The buzz this week has been about Microsoft’s launch of its AI interface to the Bing search engine. Simon Willison, among others, has documented the frankly insane responses that people have managed to coax out of it; it’s clear that, from a safety perspective, this AI really isn’t ready for prime time.
But how does it fare on accuracy? Nick Diakopoulos of Northwestern University fact-checked some of Bing’s answers – and the results aren’t pretty:
“But, when it comes to accuracy it’s a different story. I found factual inaccuracies in 7 of the 15 responses (47%). There were also several responses that provided references for a sentence which did not include evidence of the claim in that sentence. Sometimes the claims were accurate, and other times not accurate, but either way there’s a sort of unwarranted credibility conveyed, where the citations to news outlets give a trust signal, but don’t actually support the claim made.”
Marcel The Shell With Shoes On
A charming new film from Dean Fleischer Camp and Jenny Slate, that’s out in cinemas now. From Mark Kermode’s review:
”While subjects as dark as separation and death may be faced head-on (a reading from Philip Larkin’s The Trees had me in tears), there’s a comedic quality that reminded me of Aardman’s sublime Creature Comforts animations – a joyous juxtaposition of quotidian, vérité-style dialogue and fancifully inventive visuals that hits a tragicomic sweet spot.”
Introducing the AI Mirror Test, which very smart people keep failing
James Vincent on why we keep failing to understand the sentience of generative AIs – why, in effect, we keep failing the “mirror test”:
“The mirror is the latest breed of AI chatbots, of which Microsoft’s Bing is the most prominent example.

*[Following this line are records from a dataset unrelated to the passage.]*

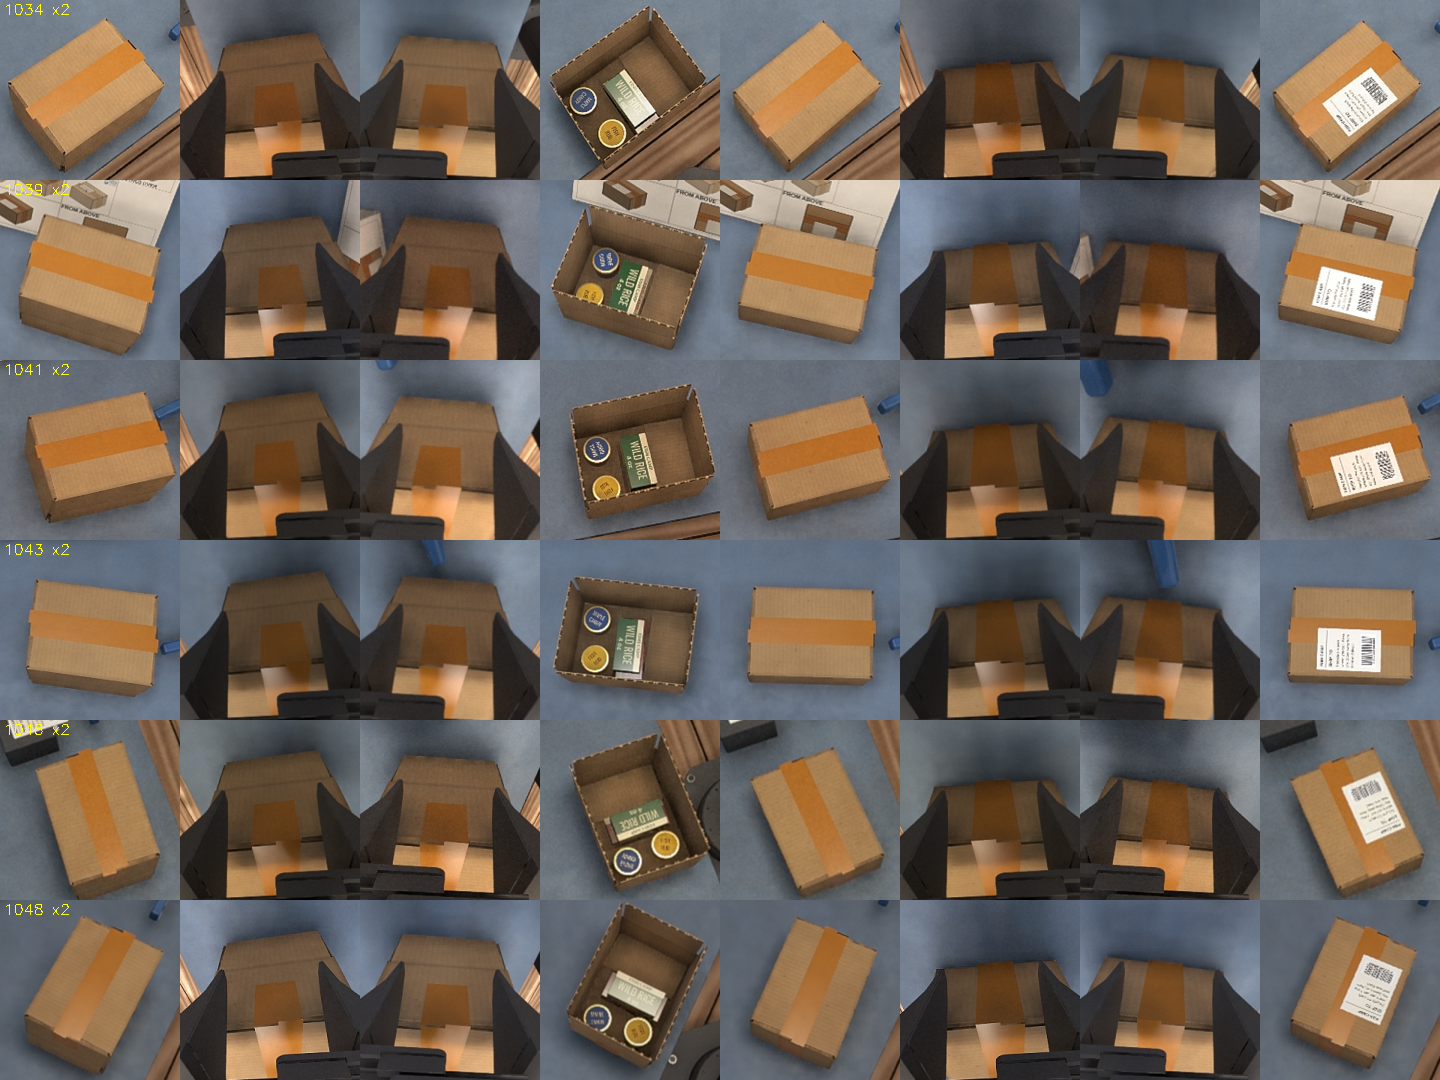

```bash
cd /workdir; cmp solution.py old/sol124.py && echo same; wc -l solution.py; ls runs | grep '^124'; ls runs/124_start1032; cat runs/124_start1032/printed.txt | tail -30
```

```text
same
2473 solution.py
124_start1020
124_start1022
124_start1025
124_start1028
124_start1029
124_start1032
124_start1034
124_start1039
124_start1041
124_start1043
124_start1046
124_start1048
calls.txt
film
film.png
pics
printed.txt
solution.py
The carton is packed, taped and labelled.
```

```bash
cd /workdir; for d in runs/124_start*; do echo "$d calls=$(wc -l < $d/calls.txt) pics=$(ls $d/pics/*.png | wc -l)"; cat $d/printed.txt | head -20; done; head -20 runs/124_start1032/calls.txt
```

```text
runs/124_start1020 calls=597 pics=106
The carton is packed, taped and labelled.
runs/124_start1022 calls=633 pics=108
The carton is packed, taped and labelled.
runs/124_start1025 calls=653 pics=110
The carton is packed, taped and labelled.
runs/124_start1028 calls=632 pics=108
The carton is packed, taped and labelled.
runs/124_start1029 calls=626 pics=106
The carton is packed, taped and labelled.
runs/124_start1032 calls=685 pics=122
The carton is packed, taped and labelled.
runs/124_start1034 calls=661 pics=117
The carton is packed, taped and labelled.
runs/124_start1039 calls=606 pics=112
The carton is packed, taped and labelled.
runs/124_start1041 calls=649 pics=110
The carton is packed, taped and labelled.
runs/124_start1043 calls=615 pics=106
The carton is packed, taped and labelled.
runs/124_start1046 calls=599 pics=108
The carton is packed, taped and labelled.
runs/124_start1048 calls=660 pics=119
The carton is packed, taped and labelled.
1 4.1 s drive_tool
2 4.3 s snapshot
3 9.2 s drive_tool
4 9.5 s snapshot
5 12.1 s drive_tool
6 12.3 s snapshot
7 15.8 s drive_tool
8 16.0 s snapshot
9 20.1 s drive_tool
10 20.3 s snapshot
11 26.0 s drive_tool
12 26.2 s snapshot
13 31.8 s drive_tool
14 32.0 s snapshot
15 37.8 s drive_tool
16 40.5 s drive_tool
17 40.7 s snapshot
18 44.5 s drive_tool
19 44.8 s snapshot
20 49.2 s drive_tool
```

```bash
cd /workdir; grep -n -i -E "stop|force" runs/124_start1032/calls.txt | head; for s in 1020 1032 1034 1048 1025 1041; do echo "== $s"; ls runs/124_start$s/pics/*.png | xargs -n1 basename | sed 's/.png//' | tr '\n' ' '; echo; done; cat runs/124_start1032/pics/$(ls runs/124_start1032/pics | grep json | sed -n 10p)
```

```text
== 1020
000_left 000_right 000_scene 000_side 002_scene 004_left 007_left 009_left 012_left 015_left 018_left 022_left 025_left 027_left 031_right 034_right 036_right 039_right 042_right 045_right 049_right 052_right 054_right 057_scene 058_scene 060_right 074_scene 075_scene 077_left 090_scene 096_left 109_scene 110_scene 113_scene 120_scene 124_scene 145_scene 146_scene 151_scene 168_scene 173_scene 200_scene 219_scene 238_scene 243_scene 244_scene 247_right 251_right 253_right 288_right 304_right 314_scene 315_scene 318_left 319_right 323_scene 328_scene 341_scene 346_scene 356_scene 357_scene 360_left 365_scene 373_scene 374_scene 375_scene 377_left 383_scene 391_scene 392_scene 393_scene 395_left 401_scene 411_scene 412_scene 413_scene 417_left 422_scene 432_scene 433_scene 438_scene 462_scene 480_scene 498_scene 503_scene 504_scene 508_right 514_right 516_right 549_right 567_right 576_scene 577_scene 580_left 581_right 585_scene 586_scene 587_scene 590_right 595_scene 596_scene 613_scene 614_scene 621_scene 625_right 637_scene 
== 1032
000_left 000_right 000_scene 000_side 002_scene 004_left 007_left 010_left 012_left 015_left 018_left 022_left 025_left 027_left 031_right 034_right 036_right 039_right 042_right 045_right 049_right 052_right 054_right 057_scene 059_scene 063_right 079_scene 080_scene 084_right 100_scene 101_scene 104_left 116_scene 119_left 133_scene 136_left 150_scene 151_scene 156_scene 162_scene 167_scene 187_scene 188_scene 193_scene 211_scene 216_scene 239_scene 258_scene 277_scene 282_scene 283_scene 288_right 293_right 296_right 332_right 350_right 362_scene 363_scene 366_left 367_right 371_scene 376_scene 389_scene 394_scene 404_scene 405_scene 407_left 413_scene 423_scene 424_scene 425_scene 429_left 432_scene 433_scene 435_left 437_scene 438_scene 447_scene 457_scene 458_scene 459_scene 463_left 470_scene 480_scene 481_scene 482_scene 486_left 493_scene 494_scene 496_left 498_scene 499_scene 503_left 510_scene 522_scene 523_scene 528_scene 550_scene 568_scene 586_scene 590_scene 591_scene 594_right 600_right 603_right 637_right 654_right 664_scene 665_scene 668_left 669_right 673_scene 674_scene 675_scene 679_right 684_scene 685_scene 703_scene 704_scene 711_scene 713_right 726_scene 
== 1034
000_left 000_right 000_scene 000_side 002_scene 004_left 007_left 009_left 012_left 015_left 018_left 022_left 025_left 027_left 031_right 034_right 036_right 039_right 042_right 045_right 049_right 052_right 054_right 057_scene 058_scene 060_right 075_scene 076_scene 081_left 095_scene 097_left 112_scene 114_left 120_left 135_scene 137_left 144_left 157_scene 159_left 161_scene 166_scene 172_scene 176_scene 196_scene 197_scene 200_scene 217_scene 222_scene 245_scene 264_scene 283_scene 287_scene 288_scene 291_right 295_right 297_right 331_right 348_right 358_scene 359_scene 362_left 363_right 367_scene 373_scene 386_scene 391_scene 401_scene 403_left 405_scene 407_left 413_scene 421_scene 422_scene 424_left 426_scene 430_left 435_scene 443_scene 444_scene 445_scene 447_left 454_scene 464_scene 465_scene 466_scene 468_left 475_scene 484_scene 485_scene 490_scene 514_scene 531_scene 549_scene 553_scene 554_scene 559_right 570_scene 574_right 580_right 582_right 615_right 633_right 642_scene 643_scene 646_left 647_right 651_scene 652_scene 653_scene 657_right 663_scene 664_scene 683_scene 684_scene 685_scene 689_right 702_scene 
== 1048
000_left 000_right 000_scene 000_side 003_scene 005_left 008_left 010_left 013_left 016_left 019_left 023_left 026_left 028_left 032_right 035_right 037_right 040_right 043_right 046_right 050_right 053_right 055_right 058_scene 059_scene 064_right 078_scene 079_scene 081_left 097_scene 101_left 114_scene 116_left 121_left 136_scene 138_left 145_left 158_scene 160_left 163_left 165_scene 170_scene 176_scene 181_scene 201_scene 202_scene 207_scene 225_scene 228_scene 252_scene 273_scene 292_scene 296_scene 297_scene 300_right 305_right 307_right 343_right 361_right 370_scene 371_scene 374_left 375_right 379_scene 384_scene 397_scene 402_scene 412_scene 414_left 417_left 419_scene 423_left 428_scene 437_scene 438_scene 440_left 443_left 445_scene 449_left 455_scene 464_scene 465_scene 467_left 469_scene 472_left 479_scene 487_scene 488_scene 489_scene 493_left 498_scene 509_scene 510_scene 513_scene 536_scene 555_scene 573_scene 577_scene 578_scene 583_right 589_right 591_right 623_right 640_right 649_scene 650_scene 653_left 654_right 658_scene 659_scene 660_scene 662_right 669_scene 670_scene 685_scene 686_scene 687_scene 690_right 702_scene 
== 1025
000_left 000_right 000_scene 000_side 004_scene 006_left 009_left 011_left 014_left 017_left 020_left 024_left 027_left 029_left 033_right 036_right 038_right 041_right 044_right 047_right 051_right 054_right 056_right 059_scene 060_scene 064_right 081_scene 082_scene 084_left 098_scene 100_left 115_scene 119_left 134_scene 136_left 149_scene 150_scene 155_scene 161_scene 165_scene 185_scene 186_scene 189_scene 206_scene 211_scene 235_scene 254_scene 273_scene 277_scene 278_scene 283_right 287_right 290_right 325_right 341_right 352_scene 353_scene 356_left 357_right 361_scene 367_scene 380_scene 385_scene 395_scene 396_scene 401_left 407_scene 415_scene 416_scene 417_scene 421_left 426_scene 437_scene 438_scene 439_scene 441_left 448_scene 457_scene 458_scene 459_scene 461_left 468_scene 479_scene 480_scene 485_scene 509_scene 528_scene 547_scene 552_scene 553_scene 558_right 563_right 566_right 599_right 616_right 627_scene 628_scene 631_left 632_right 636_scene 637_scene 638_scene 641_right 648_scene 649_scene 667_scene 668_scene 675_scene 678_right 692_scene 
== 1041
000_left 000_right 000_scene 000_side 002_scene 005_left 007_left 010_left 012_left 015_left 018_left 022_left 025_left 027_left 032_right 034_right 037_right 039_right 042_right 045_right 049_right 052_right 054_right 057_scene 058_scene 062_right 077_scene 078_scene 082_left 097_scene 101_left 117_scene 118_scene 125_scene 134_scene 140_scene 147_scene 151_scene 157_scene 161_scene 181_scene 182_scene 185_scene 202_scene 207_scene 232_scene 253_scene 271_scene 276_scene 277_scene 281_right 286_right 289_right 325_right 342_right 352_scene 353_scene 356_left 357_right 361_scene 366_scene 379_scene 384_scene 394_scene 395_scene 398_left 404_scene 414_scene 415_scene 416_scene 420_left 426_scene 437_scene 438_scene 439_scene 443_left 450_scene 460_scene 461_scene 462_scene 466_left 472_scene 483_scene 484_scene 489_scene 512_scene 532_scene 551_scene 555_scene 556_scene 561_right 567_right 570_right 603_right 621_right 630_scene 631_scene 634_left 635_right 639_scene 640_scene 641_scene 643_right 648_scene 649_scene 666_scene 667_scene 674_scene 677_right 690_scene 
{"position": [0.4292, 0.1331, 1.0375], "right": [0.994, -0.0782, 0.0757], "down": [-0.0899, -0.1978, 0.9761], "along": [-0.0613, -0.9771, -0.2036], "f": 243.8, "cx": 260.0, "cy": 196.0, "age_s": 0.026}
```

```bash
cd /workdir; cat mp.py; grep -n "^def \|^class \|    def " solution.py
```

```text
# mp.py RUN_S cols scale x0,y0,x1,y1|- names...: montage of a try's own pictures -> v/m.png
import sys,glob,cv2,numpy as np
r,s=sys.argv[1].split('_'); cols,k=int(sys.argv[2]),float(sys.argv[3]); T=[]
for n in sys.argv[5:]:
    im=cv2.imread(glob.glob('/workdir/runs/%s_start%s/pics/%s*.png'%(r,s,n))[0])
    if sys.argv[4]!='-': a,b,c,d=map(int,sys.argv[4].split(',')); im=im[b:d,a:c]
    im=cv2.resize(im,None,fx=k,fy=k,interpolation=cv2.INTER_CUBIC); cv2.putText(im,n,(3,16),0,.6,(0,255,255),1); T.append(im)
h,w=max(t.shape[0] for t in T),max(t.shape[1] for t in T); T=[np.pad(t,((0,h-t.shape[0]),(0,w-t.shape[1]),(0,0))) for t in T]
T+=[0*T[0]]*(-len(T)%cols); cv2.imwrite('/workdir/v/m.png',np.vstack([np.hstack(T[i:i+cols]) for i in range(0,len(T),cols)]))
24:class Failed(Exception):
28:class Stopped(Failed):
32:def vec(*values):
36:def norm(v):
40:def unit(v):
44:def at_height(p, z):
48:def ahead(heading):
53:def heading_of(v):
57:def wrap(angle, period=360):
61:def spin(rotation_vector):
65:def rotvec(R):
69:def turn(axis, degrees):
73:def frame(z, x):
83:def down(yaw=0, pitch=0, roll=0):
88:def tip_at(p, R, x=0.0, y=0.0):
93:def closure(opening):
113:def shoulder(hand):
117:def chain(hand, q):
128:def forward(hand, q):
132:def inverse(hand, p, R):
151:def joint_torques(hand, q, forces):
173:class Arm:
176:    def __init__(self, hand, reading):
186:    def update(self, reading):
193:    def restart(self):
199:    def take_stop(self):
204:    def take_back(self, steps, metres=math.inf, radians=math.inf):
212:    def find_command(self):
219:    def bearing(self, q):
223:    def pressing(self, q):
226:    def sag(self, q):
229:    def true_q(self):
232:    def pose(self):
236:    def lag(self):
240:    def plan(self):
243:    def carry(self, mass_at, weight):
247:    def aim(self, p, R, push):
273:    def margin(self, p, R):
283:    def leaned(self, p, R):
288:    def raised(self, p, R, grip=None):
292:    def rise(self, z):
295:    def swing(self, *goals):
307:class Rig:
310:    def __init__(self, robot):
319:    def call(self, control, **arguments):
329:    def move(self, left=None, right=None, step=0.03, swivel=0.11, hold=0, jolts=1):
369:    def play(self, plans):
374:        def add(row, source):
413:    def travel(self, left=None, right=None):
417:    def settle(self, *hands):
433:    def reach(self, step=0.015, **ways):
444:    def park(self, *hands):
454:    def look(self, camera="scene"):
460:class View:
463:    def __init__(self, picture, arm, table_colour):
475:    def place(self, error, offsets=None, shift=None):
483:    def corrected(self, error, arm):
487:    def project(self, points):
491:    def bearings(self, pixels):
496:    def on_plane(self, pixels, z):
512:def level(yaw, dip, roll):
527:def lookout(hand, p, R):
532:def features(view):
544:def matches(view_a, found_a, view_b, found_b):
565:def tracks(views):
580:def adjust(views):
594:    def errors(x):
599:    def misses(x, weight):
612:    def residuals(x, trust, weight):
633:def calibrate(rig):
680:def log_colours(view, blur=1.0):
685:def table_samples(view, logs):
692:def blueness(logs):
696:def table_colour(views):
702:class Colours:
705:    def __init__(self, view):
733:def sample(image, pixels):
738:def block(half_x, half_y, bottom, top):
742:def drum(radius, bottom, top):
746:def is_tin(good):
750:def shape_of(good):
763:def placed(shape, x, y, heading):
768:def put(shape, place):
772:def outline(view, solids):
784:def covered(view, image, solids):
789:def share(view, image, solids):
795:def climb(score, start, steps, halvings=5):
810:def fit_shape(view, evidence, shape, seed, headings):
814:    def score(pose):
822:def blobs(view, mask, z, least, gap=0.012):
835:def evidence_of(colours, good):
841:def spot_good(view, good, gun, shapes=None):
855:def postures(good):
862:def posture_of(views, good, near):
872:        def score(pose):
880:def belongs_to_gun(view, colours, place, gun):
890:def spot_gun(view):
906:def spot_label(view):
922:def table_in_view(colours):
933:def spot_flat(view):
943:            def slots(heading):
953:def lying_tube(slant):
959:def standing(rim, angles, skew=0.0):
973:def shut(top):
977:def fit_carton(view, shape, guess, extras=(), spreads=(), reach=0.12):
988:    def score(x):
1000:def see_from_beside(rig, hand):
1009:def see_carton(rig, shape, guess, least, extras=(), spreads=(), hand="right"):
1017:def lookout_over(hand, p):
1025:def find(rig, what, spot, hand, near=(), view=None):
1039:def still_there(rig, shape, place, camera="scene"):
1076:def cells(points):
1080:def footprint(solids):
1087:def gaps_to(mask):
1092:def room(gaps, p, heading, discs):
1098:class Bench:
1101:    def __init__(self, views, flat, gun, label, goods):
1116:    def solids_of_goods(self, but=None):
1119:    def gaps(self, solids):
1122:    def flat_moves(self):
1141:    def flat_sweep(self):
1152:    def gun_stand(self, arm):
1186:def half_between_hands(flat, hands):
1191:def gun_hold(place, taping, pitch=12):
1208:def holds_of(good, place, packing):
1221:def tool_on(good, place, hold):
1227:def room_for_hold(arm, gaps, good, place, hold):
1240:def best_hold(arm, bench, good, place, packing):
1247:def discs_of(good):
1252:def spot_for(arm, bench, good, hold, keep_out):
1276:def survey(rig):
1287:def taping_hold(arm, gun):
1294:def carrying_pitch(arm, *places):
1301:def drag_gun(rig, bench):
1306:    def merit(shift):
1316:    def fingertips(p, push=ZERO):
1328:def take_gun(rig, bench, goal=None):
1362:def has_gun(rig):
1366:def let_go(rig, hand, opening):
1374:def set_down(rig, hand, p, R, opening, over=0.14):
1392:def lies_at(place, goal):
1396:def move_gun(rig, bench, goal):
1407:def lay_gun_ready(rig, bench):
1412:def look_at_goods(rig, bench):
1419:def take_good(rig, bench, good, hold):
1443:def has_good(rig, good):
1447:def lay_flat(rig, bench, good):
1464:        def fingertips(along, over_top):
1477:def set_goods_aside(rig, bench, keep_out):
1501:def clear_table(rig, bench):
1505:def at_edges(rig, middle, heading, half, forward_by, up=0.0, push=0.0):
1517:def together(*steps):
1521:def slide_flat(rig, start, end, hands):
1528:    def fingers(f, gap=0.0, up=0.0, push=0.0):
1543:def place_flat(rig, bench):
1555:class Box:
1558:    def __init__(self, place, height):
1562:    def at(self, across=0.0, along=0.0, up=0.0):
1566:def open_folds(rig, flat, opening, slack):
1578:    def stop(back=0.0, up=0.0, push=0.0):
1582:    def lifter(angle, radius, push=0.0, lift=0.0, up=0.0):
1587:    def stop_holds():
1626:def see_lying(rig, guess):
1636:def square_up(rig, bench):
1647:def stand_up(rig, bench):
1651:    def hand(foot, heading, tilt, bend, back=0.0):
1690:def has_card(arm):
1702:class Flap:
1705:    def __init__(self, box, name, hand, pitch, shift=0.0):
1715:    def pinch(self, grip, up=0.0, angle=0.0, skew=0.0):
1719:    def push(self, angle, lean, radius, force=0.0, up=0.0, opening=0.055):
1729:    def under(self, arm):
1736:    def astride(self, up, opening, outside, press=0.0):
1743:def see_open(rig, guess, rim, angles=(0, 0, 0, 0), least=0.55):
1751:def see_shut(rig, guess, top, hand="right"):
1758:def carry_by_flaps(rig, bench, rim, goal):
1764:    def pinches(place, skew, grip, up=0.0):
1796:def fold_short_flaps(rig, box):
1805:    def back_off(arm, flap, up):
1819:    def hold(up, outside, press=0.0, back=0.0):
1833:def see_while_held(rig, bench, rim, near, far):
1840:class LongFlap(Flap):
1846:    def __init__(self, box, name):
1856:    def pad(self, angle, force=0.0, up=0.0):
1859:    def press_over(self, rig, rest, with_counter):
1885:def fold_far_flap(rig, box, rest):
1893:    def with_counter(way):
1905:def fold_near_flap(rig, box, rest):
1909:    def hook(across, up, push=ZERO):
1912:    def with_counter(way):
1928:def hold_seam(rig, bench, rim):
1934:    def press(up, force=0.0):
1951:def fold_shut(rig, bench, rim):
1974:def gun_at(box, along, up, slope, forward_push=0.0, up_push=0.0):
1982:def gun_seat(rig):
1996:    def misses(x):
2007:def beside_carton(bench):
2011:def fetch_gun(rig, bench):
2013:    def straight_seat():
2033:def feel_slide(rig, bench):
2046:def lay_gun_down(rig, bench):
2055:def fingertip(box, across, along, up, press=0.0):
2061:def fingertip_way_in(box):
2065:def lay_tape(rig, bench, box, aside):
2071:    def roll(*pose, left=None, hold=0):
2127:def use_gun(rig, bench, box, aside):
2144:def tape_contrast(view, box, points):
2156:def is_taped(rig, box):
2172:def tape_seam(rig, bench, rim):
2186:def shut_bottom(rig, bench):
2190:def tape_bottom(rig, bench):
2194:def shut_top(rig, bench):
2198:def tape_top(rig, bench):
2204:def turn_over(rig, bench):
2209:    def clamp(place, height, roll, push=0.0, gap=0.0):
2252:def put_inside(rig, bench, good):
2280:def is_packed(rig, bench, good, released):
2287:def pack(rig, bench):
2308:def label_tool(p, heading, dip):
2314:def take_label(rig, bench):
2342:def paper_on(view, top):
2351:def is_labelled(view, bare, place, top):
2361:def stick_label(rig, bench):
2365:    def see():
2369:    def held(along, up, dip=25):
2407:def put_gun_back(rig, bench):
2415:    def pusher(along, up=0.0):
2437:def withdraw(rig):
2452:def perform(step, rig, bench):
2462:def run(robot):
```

The reflection is humanity’s wealth of language and writing, which has been strained into these models and is now reflected back to us. We’re convinced these tools might be the superintelligent machines from our stories because, in part, they’re trained on those same tales. Knowing this, we should be able to recognize ourselves in our new machine mirrors, but instead, it seems like more than a few people are convinced they’ve spotted another form of life.”